Post culture reporter Maura Judkis authored the piece in the paper’s Style section on Friday, with the headline “The zombie CVS, a late-capitalism horror story.”

In it, Judkis noted how a Columbia Heights, D.C. CVS had been looted and shoplifted from so much that there was hardly anything of value on store shelves until it was shut down this week. 

She wrote, “Everything else that remains in the store in Northwest D.C., which is not much, is under plexiglass: Dawn dish soap, L’Oreal shampoo, MiraLax, a handful of Clairol root touch-up hair dye kits, flu season combo packs of DayQuil and NyQuil. The diapers are behind the counter. The Cetaphil and Neutrogena face washes are under lock and key.”

“Other shelves, stretching entire aisles, are totally empty,” Judkis added.

Though, rather than reflect on the crime that has forced this store and stores in other major U.S. cities to close, the reporter delved how these crimes are being seized upon by conservatives trying to stoke fear about crime waves. 

“It became a horror story of Late Capitalism,” she wrote, adding that “the empty CVS had somehow become a stand-in for all that is wrong with American cities — and liberals (and liberal democracy?) — in 2024.”


The reporter argued that shoplifting is not the real issue.
The reporter argued that shoplifting is not the real issue. MICHAEL REYNOLDS/EPA-EFE/Shutterstock

The reporter continued, implying that there is ancestral guilt about stealing and colonization at play in this “moral panic.”

Judkis wrote, “America is a sticky-fingered nation built on stolen land, and its current moral panic is about shoplifting. It’s not just a worry in Columbia Heights.

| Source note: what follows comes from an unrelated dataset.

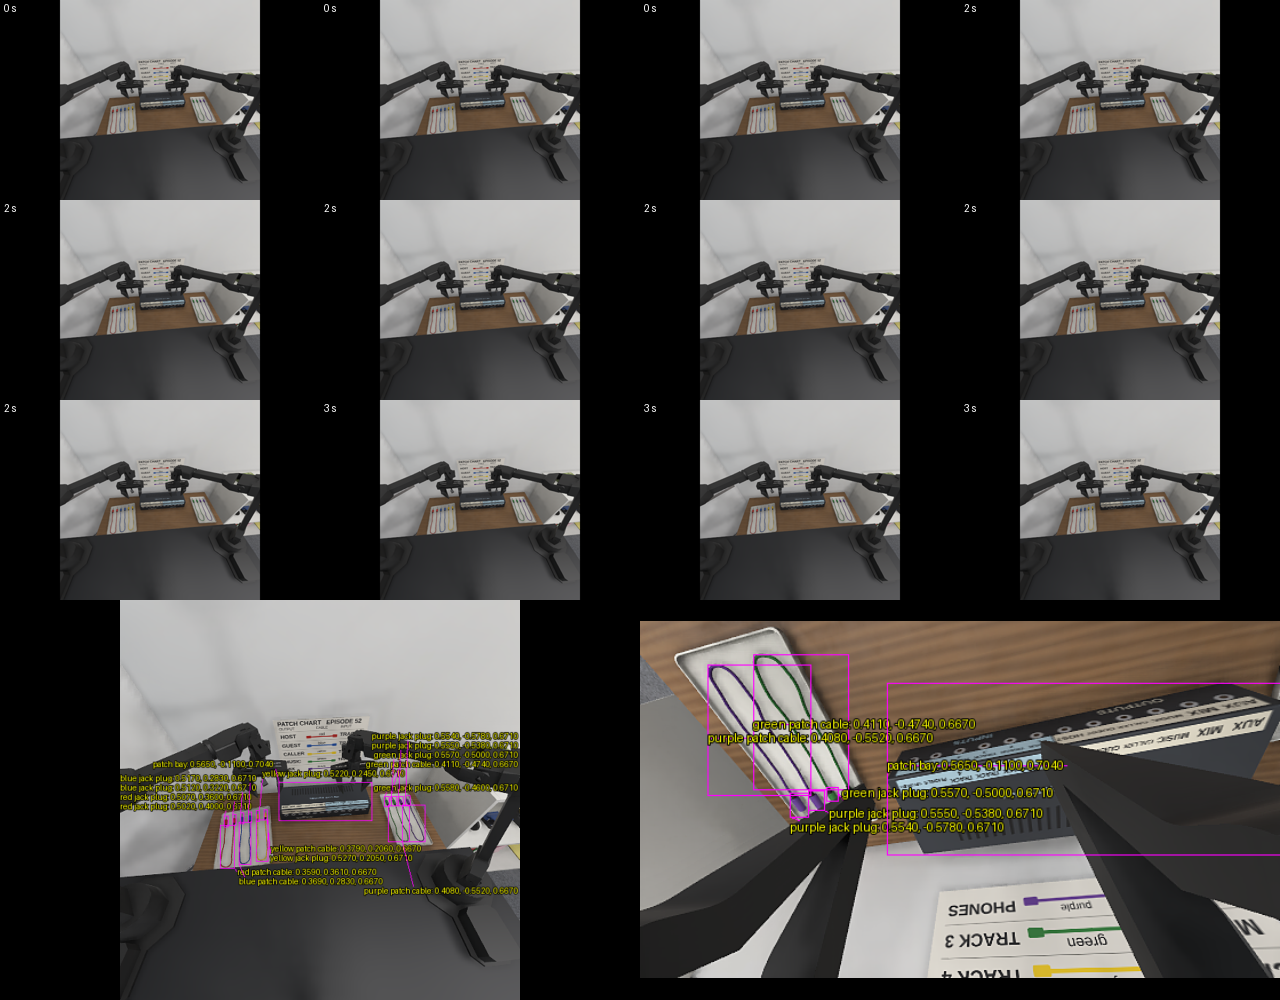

All over the country, from sea to shining CVS, there are concerns about petty theft.”

She said it has become a “political talking point” even though the data behind this crime spree is “murky,” as she described.

She provided her evidence, stating, “Theft has gotten worse in some cities but better in others; it’s either underreported or overexaggerated, depending on whether you’re asking a corporation or a bureaucracy.”

“Anecdotes and vibes have filled in the gaps,” the reporter declared.

Her piece then delved into explaining why the crime was happening, seeming like an attempt to put the reality of the situation beyond mere criminality.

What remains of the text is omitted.